After the Battle of Cape Esperance and the successful Japanese battleship bombardment of Henderson Field over two nights, which caused damaged so great that the airfield was only marginally operational for several weeks as the damage was repaired and new aircraft were delivered, the USA made two moves in an effort to break the stalemate in the Guadalcanal campaign: firstly, repairs to the carrier Enterprise were expedited so that she could return to the South Pacific Area as rapidly as possible (on 10 October the carrier received her new air group, on 16 October left Pearl Harbor, and on 23 October arrived back in the South Pacific to rendezvous with Hornet and the rest of the Allied South Pacific naval forces on 24 October some 315 miles (505 km) to the north-east of Espíritu Santo), and secondly, on 18 October Nimitz replaced Ghormley with Vice Admiral (from 26 November Admiral) William F. Halsey as commander in the South Pacific Area. Nimitz had by now come to the belief that Ghormley had become too pessimistic to lead the Allied forces effectively in the Guadalcanal campaign.
Yamamoto’s Combined Fleet was also seeking to draw Allied naval forces into what it hoped would be a decisive battle. The fleet carriers Hiyo and Junyo and the light carrier Zuiho reached the main Japanese naval base at Truk atoll from Japan early in October and here joined the fleet carriers Shokaku and Zuikaku. With five carriers and numerous battleships, cruisers and destroyers, the Combined Fleet was confident that it could offset its defeat in the Battle of Midway. Apart from a couple of air raids on Henderson Field during October, the Japanese carriers and their supporting warships had remained out of the Guadalcanal campaign, cruising in the north-western area of the Solomon islands group as its awaited an opportunity to approach and engage the US carriers under optimal conditions. As the Japanese army planned its next major ground attack on the Allied forces on Guadalcanal, scheduled to start on 20 October, Yamamoto’s warships began to reposition themselves toward the southern end of the Solomon islands group in order to support the army offensive and to be ready to engage any Allied ships, especially carriers, which approached to support the Allied defence of Guadalcanal.
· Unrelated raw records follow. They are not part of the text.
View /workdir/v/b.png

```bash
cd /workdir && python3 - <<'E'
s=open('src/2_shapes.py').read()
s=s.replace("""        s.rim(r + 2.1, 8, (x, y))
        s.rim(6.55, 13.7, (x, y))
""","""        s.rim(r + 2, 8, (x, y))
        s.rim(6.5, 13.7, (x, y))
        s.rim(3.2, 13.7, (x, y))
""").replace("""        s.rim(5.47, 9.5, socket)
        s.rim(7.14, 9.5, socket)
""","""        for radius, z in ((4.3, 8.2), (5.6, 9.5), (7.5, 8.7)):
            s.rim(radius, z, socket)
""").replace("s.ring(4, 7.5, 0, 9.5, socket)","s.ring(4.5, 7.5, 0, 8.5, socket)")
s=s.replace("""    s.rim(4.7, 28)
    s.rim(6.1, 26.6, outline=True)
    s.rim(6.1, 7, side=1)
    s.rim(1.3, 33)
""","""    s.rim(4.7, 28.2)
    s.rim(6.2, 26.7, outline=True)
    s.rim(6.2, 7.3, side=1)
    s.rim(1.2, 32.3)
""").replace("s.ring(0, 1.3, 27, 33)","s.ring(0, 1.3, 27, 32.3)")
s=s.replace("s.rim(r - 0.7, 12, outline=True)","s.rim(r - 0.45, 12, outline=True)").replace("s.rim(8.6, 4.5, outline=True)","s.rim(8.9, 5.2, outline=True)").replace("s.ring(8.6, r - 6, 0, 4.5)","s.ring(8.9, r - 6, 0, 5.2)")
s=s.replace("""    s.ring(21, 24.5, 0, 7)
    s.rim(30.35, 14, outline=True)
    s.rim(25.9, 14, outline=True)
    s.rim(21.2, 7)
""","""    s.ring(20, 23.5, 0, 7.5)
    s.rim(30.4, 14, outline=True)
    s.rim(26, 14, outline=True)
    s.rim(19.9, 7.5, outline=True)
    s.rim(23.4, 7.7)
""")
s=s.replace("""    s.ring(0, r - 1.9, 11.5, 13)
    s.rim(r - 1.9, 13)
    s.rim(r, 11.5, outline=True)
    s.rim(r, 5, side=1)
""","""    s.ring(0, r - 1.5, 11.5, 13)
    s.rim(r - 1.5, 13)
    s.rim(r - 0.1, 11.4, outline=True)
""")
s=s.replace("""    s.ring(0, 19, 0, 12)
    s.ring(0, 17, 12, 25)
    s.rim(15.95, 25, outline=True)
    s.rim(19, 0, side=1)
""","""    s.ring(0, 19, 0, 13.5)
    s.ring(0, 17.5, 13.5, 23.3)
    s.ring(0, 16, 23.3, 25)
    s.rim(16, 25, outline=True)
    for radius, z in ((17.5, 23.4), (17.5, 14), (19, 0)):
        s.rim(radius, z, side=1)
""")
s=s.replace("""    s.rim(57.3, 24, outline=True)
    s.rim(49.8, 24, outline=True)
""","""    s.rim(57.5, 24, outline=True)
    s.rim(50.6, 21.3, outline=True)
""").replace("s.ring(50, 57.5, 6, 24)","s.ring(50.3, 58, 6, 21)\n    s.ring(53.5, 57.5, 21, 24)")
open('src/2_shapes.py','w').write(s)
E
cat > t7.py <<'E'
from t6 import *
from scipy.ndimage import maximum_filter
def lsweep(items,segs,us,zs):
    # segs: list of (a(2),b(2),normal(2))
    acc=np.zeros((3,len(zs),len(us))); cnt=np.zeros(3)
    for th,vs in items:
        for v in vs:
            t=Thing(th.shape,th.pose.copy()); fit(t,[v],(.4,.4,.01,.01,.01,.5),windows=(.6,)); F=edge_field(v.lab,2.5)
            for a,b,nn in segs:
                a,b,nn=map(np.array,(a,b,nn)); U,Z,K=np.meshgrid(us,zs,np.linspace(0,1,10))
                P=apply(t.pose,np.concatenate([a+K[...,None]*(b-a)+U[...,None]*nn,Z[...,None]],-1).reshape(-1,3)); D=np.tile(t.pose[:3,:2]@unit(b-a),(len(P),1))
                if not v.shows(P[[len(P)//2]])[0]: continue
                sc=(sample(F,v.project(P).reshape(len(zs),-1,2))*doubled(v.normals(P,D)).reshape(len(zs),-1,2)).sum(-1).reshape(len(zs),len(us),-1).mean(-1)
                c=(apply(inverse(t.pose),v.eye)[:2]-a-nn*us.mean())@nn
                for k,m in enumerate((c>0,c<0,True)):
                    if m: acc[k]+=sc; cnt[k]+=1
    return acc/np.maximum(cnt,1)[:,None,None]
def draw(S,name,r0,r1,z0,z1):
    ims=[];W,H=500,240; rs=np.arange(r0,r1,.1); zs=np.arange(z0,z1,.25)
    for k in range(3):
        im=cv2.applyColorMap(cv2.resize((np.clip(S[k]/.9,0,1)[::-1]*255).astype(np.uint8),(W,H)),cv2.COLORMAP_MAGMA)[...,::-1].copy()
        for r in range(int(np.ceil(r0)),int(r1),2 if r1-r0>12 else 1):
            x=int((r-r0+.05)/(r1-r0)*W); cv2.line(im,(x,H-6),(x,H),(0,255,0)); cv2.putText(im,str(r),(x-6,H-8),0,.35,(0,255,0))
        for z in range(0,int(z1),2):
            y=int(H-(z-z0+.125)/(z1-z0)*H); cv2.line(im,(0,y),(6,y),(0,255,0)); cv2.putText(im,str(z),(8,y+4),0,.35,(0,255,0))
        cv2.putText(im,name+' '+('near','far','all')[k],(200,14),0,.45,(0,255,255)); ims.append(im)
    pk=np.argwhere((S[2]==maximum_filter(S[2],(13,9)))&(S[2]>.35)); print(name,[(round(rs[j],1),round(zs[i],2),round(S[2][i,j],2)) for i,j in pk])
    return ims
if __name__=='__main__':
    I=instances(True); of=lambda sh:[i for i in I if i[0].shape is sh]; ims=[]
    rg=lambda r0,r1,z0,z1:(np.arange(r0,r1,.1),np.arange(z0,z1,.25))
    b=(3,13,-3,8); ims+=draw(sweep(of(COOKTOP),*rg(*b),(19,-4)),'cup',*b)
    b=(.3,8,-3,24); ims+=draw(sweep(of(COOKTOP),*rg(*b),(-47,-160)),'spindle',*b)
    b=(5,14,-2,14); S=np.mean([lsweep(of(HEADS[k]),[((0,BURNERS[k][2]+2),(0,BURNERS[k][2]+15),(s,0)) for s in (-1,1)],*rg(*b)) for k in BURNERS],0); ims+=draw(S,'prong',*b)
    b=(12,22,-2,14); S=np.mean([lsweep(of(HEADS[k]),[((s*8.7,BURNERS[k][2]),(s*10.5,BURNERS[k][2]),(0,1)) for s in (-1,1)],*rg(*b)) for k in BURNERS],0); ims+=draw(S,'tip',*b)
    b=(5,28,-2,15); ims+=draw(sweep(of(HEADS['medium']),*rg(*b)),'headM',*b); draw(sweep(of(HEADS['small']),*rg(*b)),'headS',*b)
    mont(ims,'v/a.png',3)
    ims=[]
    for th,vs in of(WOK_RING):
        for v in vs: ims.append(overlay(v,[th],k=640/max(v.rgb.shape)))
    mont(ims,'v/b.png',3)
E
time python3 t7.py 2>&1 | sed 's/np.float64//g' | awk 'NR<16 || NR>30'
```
The Battle of Henderson Field, fought between 20 and 25 October, was a decisive Japanese defeat, but wrongly believing that the army had succeeded in capturing Henderson Field, a force of Japanese warships approached Guadalcanal on the morning of 25 October to provide further support for the army offensive. As noted above, aircraft from Henderson Field attacked the convoy throughout the day, sinking the light cruiser Yura and damaging the destroyer Akizuki.
Despite the failure of the ground offensive and the loss of Yura, the rest of the Combined Fleet continued to manoeuvre near the south-eastern end of the Solomon islands group on 25 October, and at this stage comprised four carriers, as Hiyo had suffered an accidental fire which had damaged her engine room on October 22 and had thus been compelled to return to Truk atoll, under escort of the destroyers Inazuma and Isonami, for repairs. The Japanese naval force was divided into three groups: under the command of Kondo, who was also in overall control of this latest Japanese effort, the 2nd Fleet, Advance Force comprised the battleships Haruna and Kongo, heavy cruisers Atago, Takao, Myoko and Maya, the 2nd Destroyer Flotilla (light cruiser Isuzu and destroyers Takanami, Makinami, Naganami, Umikaze, Kawakaze, Suzukaze, Oyashio and Kagero) and, farther to the west, Kakuta’s 2nd Fleet, Carrier Squadron (carrier Junyo and destroyers Hayashio and Kuroshio) as well as 12 submarines; to the south of the 2nd Fleet, Advance Force was Rear Admiral Hiroaki Abe’s 2nd Fleet, Vanguard Force, Main Body with the battleships Hiei and Kirishima, heavy cruisers Tone, Chikuma and Suzuya, and the 10th Destroyer Flotilla (light cruiser Nagara and destroyers Akigumo, Yugumo, Makigumo, Kazegumo, Tanikaze, Urakaze and Isokaze); and to the south-east of the 2nd Fleet, Advance Force was Nagumo’s 3rd Fleet, Striking Force, Mobile Force, Main Body with the carriers Shokaku, Zuikaku and Zuiho, heavy cruiser Kumano and destroyers Amatsukaze, Tokitsukaze, Hatsukaze, Yukikaze, Arashi, Maikaze, Hamakaze and Teruzuki. The fleet train comprised four oilers escorted by the destroyer Nowaki.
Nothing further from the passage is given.